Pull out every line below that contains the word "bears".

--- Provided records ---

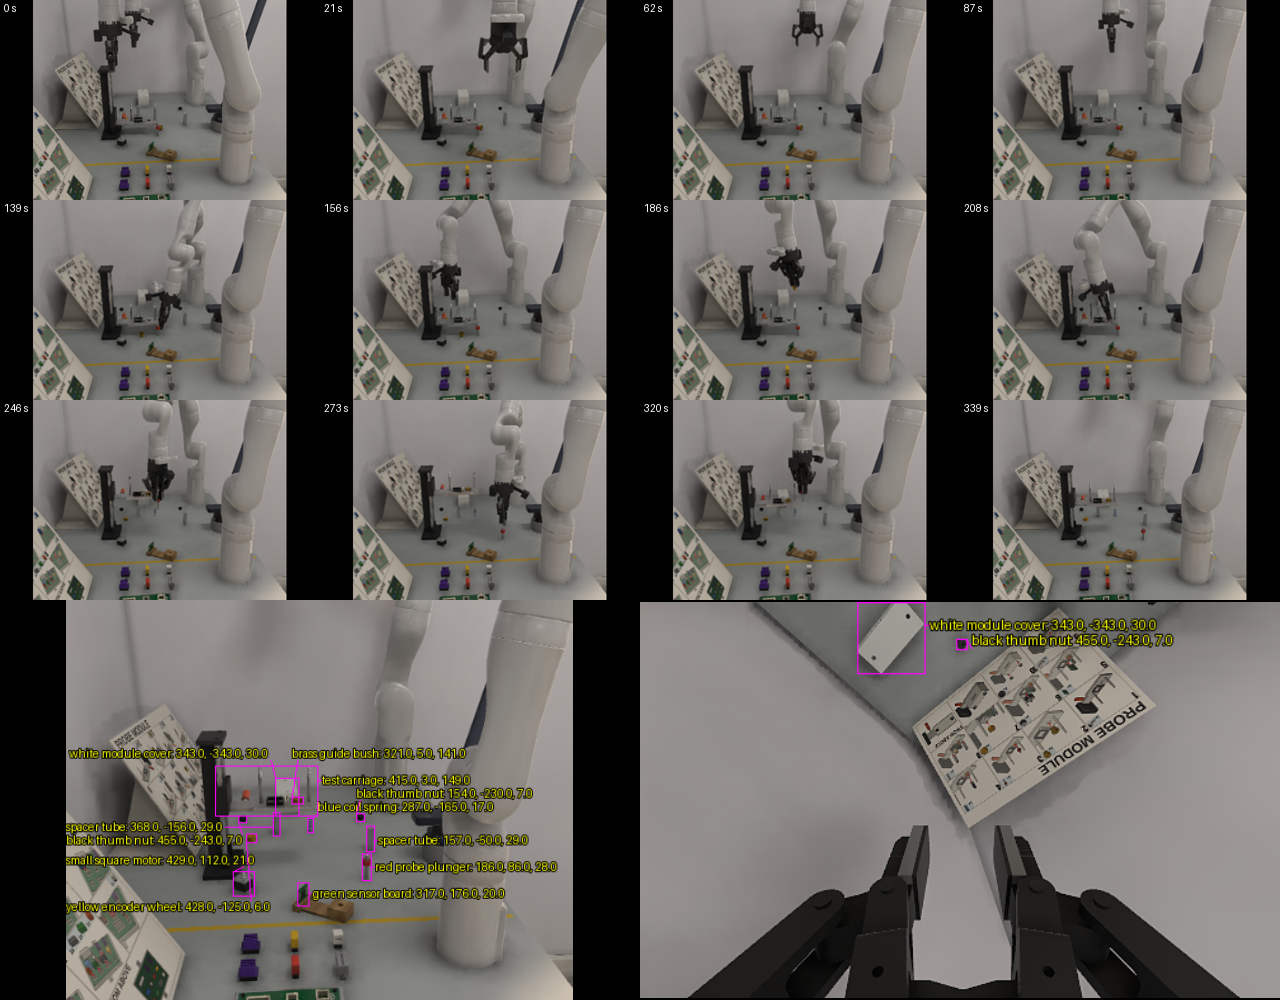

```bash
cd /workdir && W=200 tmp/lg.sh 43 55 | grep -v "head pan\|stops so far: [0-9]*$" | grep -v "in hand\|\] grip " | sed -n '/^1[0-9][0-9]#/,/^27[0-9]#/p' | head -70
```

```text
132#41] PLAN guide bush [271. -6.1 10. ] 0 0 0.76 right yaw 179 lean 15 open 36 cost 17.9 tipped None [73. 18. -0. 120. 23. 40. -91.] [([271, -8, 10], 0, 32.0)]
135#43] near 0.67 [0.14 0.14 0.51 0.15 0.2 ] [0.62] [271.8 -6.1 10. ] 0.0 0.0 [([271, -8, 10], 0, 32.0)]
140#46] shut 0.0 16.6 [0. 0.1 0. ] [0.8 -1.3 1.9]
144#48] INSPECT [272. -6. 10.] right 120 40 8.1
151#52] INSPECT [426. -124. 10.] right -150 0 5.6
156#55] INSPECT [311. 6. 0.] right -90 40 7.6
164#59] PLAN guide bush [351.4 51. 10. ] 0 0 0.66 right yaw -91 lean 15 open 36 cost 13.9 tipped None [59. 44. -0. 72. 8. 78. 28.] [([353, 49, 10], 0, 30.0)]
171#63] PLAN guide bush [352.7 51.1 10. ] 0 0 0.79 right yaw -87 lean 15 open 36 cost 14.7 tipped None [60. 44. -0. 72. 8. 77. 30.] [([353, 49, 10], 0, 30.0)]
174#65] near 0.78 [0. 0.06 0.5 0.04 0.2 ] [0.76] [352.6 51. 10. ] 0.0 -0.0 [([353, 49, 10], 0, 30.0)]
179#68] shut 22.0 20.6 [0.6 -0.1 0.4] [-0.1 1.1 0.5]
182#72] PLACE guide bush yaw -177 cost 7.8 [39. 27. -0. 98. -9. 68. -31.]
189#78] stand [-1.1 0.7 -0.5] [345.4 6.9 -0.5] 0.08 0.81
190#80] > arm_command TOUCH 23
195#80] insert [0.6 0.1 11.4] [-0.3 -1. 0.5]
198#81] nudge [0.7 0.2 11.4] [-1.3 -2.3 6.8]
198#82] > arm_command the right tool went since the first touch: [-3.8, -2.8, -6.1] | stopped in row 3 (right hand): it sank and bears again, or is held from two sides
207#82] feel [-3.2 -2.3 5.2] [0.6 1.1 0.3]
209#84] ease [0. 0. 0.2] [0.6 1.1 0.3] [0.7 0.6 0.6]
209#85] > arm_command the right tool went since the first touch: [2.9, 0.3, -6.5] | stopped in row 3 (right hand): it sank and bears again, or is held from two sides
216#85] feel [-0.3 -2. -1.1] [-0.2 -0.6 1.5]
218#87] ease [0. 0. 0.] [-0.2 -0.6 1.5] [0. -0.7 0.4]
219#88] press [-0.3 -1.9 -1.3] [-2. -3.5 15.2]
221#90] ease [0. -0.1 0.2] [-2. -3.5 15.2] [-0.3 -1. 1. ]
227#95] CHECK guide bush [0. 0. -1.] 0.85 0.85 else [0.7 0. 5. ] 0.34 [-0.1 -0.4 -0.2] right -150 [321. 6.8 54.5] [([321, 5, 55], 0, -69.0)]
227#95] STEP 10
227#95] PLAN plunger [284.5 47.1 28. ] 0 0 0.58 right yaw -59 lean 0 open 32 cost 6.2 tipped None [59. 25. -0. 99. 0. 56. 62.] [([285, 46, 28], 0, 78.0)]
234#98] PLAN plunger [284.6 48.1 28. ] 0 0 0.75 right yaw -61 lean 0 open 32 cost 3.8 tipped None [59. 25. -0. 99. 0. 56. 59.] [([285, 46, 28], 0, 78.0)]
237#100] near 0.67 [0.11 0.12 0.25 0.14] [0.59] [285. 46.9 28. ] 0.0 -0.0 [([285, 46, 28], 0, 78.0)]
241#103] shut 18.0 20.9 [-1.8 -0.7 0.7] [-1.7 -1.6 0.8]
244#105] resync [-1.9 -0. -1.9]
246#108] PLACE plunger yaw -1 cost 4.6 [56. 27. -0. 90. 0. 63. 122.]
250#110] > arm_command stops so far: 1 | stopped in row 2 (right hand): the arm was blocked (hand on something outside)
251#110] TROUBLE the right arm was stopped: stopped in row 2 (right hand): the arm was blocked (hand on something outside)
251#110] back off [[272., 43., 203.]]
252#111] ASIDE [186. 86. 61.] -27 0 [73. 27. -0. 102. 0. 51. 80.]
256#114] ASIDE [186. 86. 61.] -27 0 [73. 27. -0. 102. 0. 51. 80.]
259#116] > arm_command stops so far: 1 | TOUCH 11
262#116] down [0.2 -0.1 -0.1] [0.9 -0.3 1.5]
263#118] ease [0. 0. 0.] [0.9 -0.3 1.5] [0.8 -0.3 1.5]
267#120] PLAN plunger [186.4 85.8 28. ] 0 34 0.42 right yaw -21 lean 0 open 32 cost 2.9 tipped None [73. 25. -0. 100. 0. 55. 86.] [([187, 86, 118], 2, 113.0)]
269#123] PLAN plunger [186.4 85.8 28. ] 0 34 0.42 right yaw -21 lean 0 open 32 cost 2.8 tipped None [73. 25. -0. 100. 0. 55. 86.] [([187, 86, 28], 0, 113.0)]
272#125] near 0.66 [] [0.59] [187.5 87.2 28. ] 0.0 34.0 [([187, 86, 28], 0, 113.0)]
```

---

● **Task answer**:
198#82] > arm_command the right tool went since the first touch: [-3.8, -2.8, -6.1] | stopped in row 3 (right hand): it sank and bears again, or is held from two sides
209#85] > arm_command the right tool went since the first touch: [2.9, 0.3, -6.5] | stopped in row 3 (right hand): it sank and bears again, or is held from two sides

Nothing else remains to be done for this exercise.